Here we have implemented the particle batch smoother, which is a batch-smoother version of the particle filter (i.e. a particle filter without resampling), described in Margulis et al. (2015, doi: 10.1175/JHM-D-14-0177.1). As such, this routine can also be used for particle filtering with sequential data assimilation. This scheme is obtained by using a particle (mixture of Dirac delta functions) representation of the prior and applying this directly to Bayes theorem. In other words, it is just an application of importance sampling with the prior as the proposal density (importance distribution). It is also the same as the Generalized Likelihood Uncertainty Estimation (GLUE) technique (with a formal Gaussian likelihood)which is widely used in hydrology.
This particular scheme assumes that the observation errors are additive Gaussian white noise (uncorrelated in time and space). The "logsumexp" trick is used to deal with potential numerical issues with floating point operations that occur when dealing with ratios of likelihoods that vary by many orders of magnitude.
SimulationBasedInference.loglikelihood
— Methodloglikelihood(lik::SimulatorLikelihood, args...)
Evaluates the log-lielihood of lik
on the current observable state by constructing the predictive_distribution
and evaluating the logpdf
of the data.
SimulationBasedInference.logprob
— Methodlogprob(d::UnivariateDistribution, x::Number)
Alias for logpdf(d,x)
on Distribution
types.
SimulationBasedInference.obscov
— Methodobscov(::AbstractMatrix)
obscov(::AbstractVector)
obscov(::Number)
Builds a standard form multivariate normal covariance matrix from the given matrix, vector (diagonal), or scalar (isotropic).
SimulationBasedInference.obscov
— Methodobscov(likelihoods::SimulatorLikelihood...)
Implementations should build a combined covariance matrix from the given likelihood types. The default implementation simply throws an error.
SimulationBasedInference.observe!
— Methodobserve!(::Observable, state)
Computes and stores the relevant state variables from the given simulator state.

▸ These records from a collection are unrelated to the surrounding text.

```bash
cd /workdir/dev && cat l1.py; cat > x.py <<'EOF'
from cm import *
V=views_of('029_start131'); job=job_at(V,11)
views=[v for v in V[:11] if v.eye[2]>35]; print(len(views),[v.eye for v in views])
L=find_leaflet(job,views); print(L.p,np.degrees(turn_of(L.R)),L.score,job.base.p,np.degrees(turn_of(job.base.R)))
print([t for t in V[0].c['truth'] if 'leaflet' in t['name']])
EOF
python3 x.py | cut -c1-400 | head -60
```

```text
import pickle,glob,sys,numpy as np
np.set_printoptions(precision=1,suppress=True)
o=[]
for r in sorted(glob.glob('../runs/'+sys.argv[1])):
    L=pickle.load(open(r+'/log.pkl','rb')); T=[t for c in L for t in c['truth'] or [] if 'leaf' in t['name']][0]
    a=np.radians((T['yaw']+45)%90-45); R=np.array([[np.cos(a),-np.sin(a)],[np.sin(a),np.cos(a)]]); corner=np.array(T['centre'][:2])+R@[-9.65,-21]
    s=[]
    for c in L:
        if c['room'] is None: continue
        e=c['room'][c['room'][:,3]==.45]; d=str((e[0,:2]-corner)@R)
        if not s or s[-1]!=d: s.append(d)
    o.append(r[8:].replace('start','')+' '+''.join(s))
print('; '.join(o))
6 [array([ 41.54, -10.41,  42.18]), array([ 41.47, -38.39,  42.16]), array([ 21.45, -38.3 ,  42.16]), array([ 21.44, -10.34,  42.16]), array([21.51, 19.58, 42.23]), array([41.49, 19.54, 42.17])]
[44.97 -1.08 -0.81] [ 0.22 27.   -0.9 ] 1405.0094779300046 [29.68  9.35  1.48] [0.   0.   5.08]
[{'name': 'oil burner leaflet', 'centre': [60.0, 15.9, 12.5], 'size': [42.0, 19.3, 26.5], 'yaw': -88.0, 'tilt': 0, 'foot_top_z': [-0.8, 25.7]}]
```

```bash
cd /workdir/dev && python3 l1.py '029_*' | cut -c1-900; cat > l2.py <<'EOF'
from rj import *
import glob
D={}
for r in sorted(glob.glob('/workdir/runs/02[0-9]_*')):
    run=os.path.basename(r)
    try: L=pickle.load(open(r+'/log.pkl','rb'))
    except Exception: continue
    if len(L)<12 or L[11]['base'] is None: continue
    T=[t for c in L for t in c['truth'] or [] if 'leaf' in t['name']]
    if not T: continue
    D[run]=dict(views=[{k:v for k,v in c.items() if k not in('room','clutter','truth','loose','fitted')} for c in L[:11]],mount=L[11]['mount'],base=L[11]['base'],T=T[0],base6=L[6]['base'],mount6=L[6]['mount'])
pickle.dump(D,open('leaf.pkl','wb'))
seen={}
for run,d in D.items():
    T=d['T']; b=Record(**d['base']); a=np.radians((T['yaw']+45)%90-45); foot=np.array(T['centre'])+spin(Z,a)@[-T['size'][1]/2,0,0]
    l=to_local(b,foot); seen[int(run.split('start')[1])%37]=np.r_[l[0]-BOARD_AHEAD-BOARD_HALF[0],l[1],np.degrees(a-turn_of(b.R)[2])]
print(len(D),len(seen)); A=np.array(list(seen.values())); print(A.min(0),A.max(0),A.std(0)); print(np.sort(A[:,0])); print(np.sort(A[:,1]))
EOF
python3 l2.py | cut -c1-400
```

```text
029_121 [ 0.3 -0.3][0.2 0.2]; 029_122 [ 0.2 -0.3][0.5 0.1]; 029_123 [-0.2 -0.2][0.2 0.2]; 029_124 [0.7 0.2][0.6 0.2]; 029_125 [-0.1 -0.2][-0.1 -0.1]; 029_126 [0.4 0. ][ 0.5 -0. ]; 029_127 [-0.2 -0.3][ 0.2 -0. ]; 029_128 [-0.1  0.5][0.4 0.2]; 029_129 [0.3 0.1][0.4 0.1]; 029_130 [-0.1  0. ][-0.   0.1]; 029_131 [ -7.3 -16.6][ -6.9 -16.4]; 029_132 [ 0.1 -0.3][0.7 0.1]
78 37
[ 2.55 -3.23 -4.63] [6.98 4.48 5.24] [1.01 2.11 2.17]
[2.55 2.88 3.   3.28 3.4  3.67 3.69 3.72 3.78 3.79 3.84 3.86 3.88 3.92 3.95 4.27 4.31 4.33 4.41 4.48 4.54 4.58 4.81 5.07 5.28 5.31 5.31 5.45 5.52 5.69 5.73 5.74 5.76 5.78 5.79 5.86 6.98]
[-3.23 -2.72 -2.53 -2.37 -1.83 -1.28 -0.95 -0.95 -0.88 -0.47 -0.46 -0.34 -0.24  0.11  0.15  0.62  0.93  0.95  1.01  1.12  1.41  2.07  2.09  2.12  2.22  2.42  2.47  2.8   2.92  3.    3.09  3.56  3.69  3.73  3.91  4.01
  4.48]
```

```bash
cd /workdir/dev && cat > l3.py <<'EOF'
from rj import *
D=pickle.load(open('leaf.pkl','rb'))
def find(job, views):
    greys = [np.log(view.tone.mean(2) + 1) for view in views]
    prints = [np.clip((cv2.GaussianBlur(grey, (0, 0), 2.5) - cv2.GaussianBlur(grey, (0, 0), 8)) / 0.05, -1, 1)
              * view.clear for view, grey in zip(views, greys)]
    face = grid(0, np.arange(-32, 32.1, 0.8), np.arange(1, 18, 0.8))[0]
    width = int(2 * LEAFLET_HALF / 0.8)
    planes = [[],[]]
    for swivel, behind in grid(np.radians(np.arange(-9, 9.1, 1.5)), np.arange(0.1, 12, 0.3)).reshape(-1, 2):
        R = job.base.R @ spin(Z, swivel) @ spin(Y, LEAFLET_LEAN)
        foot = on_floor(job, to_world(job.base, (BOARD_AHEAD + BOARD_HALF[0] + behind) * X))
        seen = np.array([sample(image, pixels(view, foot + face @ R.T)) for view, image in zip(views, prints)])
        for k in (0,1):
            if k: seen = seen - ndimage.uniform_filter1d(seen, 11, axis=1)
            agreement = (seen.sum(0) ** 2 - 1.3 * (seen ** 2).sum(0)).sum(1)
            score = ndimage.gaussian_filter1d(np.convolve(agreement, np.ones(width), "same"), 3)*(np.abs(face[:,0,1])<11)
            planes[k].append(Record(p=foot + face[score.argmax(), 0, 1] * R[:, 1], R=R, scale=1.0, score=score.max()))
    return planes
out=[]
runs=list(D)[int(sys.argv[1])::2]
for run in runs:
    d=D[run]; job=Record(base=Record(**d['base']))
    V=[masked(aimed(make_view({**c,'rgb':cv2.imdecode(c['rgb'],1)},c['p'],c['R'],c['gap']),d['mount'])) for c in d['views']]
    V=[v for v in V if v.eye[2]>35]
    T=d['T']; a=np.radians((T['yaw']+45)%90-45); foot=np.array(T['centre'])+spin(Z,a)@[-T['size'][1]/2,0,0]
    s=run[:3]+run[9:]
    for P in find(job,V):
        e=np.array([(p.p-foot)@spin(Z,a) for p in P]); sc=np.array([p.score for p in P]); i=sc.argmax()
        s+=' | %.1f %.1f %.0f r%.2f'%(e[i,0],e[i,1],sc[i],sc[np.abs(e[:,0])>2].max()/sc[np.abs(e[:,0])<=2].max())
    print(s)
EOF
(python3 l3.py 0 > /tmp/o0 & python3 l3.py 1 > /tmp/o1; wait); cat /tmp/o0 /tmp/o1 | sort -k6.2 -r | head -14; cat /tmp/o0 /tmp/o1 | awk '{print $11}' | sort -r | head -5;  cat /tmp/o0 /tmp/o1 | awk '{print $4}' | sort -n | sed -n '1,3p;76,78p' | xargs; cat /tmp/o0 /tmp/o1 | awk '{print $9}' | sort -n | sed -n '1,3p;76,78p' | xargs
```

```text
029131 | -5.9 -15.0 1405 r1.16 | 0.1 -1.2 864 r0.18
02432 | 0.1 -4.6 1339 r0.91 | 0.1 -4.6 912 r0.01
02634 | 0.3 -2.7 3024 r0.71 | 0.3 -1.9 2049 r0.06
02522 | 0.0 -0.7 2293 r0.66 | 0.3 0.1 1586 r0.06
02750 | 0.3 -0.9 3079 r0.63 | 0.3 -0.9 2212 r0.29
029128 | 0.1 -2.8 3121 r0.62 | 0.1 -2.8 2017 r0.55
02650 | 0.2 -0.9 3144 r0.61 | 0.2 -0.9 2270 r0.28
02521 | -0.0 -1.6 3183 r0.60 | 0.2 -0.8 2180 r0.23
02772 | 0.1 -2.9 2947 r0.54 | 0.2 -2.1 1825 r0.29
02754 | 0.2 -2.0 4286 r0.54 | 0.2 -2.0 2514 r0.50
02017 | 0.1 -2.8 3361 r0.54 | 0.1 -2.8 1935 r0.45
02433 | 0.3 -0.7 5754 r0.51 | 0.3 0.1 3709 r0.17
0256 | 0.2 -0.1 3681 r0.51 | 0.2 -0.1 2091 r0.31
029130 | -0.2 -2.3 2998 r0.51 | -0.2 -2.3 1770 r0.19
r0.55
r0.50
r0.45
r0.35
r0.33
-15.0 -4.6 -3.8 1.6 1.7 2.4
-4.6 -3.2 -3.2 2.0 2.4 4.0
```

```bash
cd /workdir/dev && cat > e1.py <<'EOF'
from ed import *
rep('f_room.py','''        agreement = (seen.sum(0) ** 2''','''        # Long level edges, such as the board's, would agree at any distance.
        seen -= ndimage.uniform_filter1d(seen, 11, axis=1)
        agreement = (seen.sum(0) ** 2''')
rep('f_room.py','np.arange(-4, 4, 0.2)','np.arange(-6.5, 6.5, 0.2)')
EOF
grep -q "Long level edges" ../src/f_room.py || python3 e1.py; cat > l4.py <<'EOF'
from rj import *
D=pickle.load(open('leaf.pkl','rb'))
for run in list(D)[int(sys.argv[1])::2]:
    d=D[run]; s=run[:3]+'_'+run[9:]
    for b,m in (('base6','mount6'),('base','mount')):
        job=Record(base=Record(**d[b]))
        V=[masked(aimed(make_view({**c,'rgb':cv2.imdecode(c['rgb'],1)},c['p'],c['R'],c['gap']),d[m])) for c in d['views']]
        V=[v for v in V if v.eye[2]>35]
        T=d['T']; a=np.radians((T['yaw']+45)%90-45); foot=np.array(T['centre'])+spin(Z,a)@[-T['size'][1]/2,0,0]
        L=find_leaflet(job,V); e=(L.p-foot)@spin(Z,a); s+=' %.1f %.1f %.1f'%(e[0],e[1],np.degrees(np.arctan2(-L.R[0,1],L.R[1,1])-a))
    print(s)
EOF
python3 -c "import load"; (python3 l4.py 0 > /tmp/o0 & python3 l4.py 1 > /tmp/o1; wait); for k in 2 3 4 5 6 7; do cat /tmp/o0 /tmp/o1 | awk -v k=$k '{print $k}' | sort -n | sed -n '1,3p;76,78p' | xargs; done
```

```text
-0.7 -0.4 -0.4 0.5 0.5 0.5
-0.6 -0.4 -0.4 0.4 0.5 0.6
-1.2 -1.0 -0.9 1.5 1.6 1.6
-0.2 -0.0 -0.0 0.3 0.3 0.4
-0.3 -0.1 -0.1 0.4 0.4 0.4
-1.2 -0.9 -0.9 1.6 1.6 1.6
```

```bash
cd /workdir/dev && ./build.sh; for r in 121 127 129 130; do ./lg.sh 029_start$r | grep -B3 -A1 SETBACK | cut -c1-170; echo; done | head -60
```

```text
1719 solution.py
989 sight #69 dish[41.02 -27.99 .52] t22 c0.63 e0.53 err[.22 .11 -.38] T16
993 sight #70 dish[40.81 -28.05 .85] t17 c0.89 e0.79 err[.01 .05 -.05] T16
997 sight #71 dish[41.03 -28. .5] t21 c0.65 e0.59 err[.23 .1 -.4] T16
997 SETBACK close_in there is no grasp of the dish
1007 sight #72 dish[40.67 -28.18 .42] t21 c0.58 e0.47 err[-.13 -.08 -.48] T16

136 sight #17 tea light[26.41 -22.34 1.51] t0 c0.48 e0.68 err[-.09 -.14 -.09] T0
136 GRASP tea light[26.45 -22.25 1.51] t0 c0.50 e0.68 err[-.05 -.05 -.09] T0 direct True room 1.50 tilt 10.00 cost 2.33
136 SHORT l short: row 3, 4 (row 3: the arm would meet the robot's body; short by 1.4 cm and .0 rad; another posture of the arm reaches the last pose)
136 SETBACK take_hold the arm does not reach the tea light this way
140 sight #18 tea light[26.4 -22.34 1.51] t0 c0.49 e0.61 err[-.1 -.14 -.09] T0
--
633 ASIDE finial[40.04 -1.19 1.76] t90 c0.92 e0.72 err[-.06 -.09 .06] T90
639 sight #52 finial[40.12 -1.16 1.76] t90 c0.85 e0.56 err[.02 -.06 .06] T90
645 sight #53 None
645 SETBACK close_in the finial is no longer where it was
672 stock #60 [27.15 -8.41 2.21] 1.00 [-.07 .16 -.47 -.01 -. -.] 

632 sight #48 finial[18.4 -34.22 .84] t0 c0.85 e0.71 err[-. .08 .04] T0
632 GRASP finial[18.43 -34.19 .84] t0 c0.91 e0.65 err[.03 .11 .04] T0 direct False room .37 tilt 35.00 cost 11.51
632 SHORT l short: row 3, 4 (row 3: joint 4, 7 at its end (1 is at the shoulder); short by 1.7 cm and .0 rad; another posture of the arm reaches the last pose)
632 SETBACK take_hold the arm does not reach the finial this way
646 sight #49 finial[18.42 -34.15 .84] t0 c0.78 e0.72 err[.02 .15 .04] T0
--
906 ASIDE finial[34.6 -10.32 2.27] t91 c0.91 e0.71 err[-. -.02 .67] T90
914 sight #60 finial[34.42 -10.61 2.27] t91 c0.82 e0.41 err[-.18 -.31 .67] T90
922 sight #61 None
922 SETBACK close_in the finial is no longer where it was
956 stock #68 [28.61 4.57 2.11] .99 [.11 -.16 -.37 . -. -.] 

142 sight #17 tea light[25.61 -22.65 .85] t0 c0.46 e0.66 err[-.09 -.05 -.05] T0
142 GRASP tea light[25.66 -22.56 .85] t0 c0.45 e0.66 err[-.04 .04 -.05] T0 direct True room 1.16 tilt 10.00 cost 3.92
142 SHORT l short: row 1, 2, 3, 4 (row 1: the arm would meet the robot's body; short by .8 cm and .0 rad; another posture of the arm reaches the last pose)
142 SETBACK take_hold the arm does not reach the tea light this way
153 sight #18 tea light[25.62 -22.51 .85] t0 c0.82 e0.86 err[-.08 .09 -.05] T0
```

SimulationBasedInference.prior
— Functionprior(args...; kwargs...)
Generic constructor for prior distribution types that can be implemented by subtypes of AbstractSimulatorPrior
.
SimulationBasedInference.prior
— Methodprior(name::Symbol, dist::Distribution)
Alias for NamedProductPrior((name = dist))
.
SimulationBasedInference.prior
— Methodprior(; dists...)
Alias for NamedProductPrior((; dists...))
.
SimulationBasedInference.store!
— Methodstore!(::SimulationData, x::AbstractVector, y)
Stores the input/output pair x/y in the given forward map storage container.
SimulationBasedInference.unconstrained_forward_map
— Methodunconstrained_forward_map(prior::AbstractSimulatorPrior, ζ)
Applies the forward map from unconstrained to forward model parameter (g ∘ f): Ζ ↦ Θ ↦ Φ
where f⁻¹
is the inverse bijector of prior
(i.e. mapping from unconstrained Ζ to constrained Θ space) and g
is defined by forward_map
which maps from Θ to the parameter space of the forward model, Φ.